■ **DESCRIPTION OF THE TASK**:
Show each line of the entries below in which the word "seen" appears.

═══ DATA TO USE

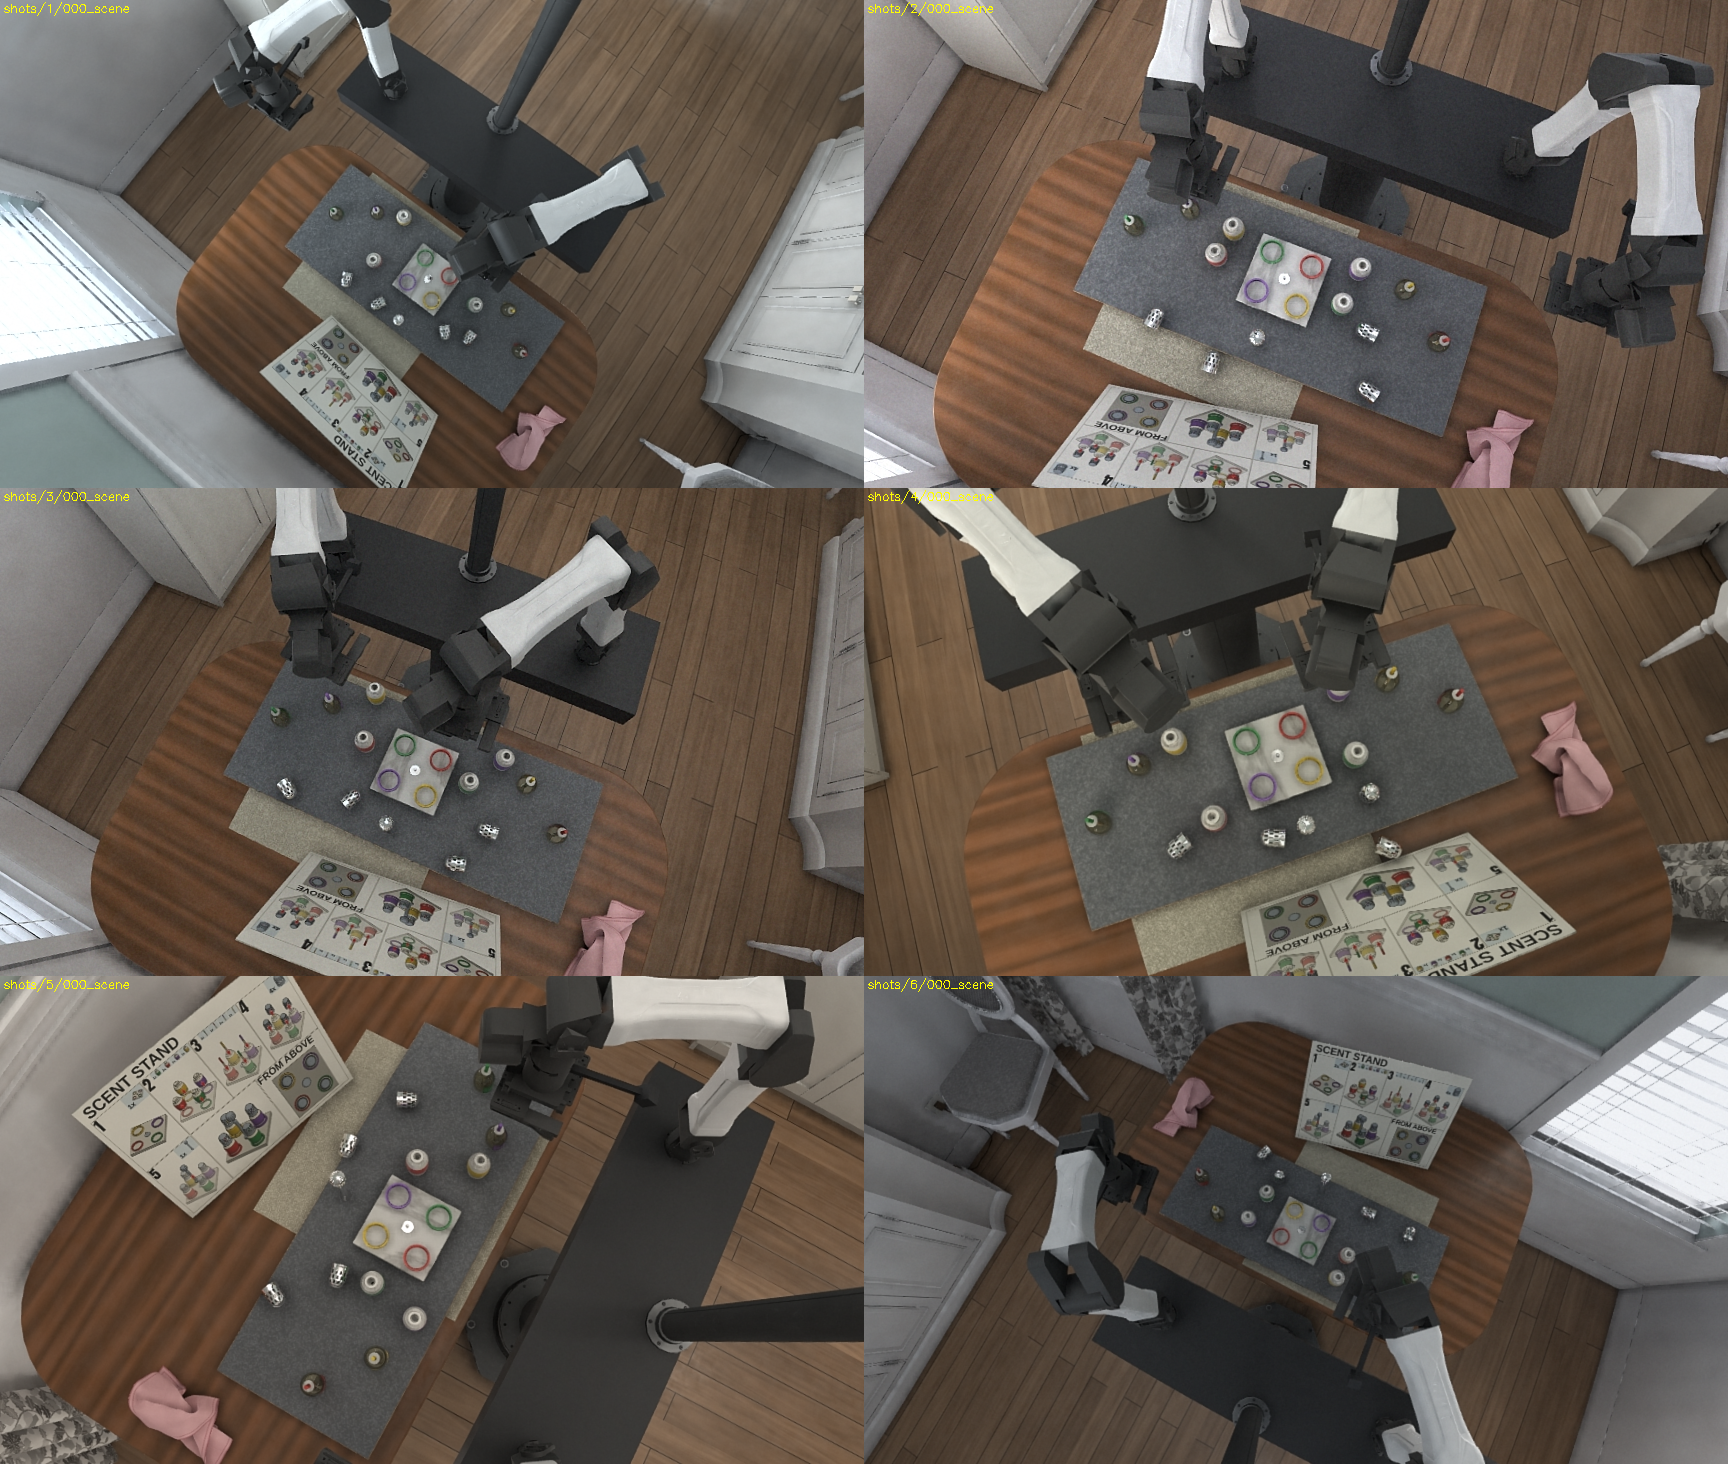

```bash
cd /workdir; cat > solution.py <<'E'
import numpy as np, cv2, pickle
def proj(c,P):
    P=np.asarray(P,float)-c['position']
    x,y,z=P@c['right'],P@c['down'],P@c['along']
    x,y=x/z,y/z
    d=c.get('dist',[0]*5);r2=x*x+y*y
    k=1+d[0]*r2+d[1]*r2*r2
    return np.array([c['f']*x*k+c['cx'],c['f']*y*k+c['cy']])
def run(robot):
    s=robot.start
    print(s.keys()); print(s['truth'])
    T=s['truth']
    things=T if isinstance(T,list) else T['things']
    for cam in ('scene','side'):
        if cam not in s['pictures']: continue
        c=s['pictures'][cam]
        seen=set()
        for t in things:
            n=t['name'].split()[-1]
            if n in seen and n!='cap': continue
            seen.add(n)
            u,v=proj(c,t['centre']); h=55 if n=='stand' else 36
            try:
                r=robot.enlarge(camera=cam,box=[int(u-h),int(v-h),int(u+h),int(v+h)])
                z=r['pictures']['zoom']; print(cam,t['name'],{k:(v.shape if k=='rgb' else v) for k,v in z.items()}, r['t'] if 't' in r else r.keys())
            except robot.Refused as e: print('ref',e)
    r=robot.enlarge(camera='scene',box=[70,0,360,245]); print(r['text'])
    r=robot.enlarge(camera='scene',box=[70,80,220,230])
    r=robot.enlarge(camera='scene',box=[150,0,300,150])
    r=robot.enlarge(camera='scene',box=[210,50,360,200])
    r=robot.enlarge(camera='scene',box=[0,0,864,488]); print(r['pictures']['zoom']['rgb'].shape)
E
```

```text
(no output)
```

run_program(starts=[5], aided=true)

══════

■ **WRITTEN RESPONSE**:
        seen=set()
            if n in seen and n!='cap': continue
            seen.add(n)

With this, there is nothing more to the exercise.